In part because of having an AMD GPU, the only package I can get to work with it is ArrayFire.jl.
ArrayFire v3.7.0 (OpenCL, 64-bit Linux, build a4485443)
[0] AMD: Ellesmere, 7999 MB
-1- INTEL: AMD Ryzen 7 2700X Eight-Core Processor , 32178 MB
Generally, the benchmarks for standard matrix operations look considerably better. The next step for me was to try to utilize my GPU with Flux.jl. I did this by a relatively naive approach, with my understanding of how CUDA interfaces with Flux. From my understanding, this meant converting the arrays of the network into ArrayFire arrays (which requires the arrays be converted to regular, untracked arrays I think), which is exactly what I did:
model = mapleaves(AFArray, mapleaves(Tracker.data, Chain(
Dense(24, 24, σ),
Dense(24, 24),
softmax
)))
It’s a simple, small network that I’m just using for benchmarking, but I saw similar results across a number of different sizes and numbers of layers. In order for this to work, I had to extend the AFArray function for a few types, which I tried to do in as simple a way as possible.

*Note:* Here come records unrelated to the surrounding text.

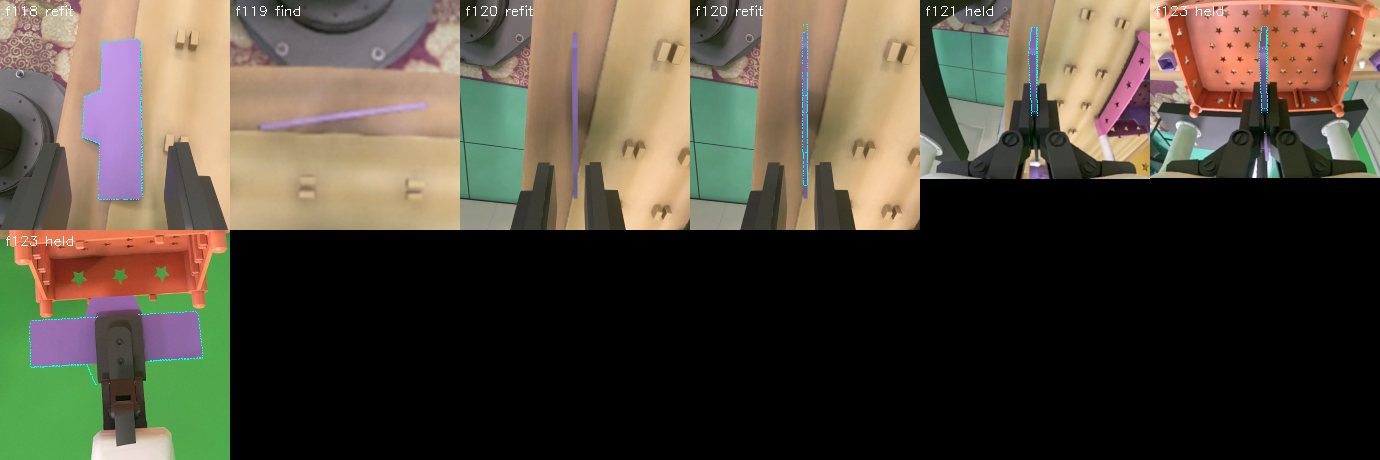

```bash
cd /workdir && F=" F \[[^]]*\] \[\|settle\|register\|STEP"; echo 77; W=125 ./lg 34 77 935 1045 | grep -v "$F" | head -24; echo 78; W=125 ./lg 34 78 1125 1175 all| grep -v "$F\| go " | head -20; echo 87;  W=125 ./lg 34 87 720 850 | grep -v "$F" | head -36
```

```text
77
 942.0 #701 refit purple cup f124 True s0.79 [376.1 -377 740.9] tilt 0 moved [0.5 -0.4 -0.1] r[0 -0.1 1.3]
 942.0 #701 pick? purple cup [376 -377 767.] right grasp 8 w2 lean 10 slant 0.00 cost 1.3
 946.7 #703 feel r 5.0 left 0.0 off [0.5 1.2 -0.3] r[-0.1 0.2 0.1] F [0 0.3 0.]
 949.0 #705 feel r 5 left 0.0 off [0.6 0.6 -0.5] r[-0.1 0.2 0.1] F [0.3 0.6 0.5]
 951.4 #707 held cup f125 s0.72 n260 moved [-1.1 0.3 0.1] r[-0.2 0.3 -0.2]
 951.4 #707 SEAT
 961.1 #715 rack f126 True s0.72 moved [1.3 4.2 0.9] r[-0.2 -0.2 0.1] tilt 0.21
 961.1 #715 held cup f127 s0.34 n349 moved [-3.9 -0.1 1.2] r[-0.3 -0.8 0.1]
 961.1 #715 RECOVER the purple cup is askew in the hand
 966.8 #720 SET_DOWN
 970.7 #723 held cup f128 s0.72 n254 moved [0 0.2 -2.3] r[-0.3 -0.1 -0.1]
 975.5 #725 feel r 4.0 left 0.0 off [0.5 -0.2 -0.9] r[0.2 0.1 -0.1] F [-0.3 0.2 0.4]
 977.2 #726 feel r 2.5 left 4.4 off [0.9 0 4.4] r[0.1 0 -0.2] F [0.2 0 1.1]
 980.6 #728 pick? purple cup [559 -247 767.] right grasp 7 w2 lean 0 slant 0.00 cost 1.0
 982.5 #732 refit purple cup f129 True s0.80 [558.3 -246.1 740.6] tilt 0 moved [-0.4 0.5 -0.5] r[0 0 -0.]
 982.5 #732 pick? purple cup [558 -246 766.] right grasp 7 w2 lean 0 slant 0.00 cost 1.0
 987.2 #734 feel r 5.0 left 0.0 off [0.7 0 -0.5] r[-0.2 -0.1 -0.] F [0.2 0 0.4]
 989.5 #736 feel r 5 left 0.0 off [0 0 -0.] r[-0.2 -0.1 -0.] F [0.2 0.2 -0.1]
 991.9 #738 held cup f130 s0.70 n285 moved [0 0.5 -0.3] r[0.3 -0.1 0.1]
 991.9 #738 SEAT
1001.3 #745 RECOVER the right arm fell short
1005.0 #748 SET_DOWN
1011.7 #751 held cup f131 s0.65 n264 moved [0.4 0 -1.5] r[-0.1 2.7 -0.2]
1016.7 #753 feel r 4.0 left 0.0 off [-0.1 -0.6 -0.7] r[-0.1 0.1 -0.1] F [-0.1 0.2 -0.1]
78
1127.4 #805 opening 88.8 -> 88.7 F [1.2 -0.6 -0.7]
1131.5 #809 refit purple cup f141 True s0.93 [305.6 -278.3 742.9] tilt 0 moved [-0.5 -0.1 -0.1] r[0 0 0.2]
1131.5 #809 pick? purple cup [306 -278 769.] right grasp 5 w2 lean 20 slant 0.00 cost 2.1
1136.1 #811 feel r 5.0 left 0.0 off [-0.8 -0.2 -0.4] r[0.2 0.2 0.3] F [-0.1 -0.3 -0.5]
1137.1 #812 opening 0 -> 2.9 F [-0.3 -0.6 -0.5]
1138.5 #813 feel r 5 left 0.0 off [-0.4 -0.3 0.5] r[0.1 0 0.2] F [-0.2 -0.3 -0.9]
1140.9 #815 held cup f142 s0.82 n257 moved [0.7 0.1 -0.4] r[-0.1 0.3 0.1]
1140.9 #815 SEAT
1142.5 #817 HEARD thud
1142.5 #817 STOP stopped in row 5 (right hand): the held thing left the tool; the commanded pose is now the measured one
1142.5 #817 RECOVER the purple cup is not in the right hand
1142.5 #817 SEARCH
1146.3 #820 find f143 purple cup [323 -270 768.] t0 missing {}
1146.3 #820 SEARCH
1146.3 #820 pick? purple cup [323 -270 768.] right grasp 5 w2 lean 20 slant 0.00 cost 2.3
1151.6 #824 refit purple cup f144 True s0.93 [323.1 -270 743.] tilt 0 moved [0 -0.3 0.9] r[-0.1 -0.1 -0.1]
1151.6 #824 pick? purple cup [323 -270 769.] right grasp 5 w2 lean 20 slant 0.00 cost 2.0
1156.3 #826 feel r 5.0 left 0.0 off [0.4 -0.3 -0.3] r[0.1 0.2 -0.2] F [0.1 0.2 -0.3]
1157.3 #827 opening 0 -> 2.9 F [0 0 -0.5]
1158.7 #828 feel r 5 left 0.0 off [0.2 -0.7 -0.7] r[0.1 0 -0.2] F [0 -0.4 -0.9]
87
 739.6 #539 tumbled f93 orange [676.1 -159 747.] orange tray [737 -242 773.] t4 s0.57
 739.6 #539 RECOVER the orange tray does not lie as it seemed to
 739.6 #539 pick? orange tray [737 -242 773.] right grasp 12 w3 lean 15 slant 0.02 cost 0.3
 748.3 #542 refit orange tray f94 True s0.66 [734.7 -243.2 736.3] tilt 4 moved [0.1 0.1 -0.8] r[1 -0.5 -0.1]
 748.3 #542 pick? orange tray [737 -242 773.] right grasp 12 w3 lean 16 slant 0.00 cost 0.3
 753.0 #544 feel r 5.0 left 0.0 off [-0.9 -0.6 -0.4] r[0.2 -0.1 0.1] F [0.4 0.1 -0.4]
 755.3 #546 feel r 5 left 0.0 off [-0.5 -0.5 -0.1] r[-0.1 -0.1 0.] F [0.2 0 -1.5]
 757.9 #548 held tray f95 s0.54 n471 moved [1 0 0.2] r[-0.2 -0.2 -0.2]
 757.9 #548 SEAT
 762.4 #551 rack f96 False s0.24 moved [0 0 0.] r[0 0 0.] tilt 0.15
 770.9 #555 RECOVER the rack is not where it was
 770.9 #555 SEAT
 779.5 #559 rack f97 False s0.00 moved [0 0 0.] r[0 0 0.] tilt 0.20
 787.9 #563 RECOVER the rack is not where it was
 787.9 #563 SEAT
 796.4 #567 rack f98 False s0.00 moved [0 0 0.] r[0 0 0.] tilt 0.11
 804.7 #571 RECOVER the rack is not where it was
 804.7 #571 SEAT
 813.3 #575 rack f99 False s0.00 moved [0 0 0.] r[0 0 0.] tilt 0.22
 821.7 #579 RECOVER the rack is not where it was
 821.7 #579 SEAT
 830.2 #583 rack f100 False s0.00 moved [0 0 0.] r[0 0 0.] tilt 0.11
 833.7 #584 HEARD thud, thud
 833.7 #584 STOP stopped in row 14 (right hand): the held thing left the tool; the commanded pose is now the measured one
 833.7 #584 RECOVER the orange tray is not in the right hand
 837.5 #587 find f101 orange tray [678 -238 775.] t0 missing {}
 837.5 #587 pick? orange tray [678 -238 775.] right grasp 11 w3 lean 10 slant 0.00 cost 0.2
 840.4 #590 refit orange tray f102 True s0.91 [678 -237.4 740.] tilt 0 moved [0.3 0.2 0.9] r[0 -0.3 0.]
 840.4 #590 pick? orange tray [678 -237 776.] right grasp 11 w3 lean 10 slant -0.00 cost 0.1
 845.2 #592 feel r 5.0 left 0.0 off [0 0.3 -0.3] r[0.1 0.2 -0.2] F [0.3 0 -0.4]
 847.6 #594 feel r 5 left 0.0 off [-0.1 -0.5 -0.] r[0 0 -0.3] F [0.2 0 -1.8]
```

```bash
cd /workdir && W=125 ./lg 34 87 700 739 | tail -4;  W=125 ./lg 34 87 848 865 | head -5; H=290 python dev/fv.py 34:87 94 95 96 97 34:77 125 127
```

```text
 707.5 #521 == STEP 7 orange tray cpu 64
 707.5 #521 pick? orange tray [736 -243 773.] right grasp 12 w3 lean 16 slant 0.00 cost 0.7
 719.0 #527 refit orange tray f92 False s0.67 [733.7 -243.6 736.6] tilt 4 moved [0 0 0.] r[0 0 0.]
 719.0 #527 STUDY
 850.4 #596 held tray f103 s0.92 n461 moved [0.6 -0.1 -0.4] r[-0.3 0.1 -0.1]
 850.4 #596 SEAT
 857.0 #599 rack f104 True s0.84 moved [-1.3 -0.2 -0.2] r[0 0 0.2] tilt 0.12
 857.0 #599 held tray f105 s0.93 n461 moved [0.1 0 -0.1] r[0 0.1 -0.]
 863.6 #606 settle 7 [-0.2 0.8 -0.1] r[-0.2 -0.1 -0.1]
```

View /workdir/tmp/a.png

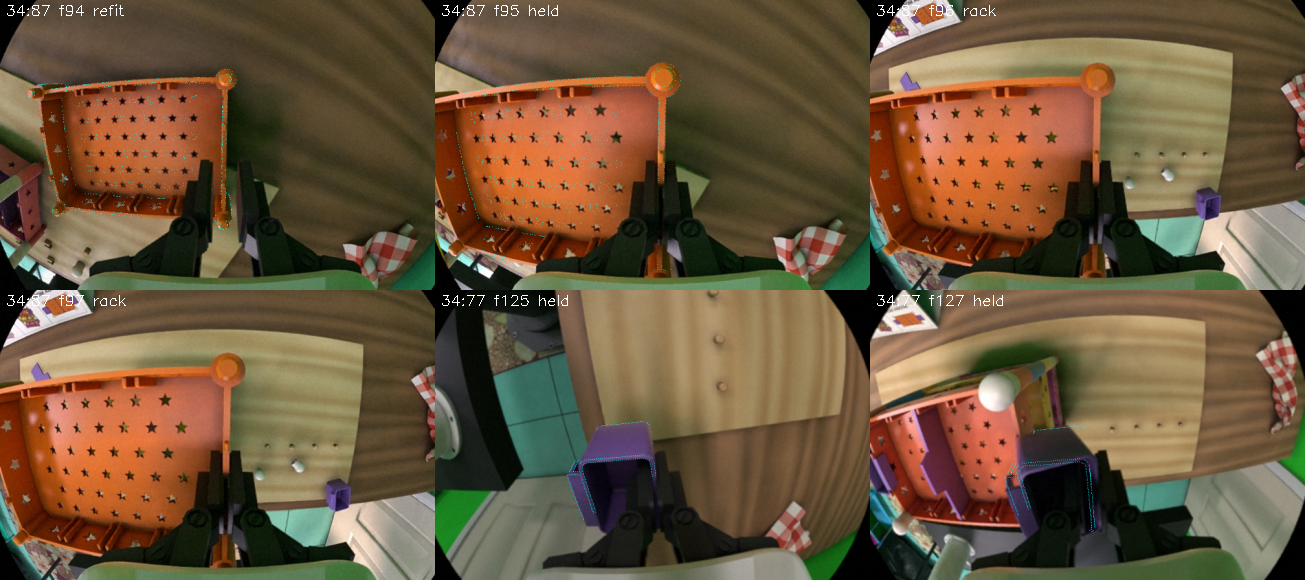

ArrayFire.AFArray(func::typeof(σ)) = σ
ArrayFire.AFArray(func::typeof(identity)) = identity
ArrayFire.AFArray(func::typeof(softmax)) = softmax
And this worked, as in, it evaluated without error. Unfortunately, the GPU version performed much more slowly (0.048556 vs. 0.000040 seconds) for a single evaluation. Is there something that I’m doing wrong here or could be sped up?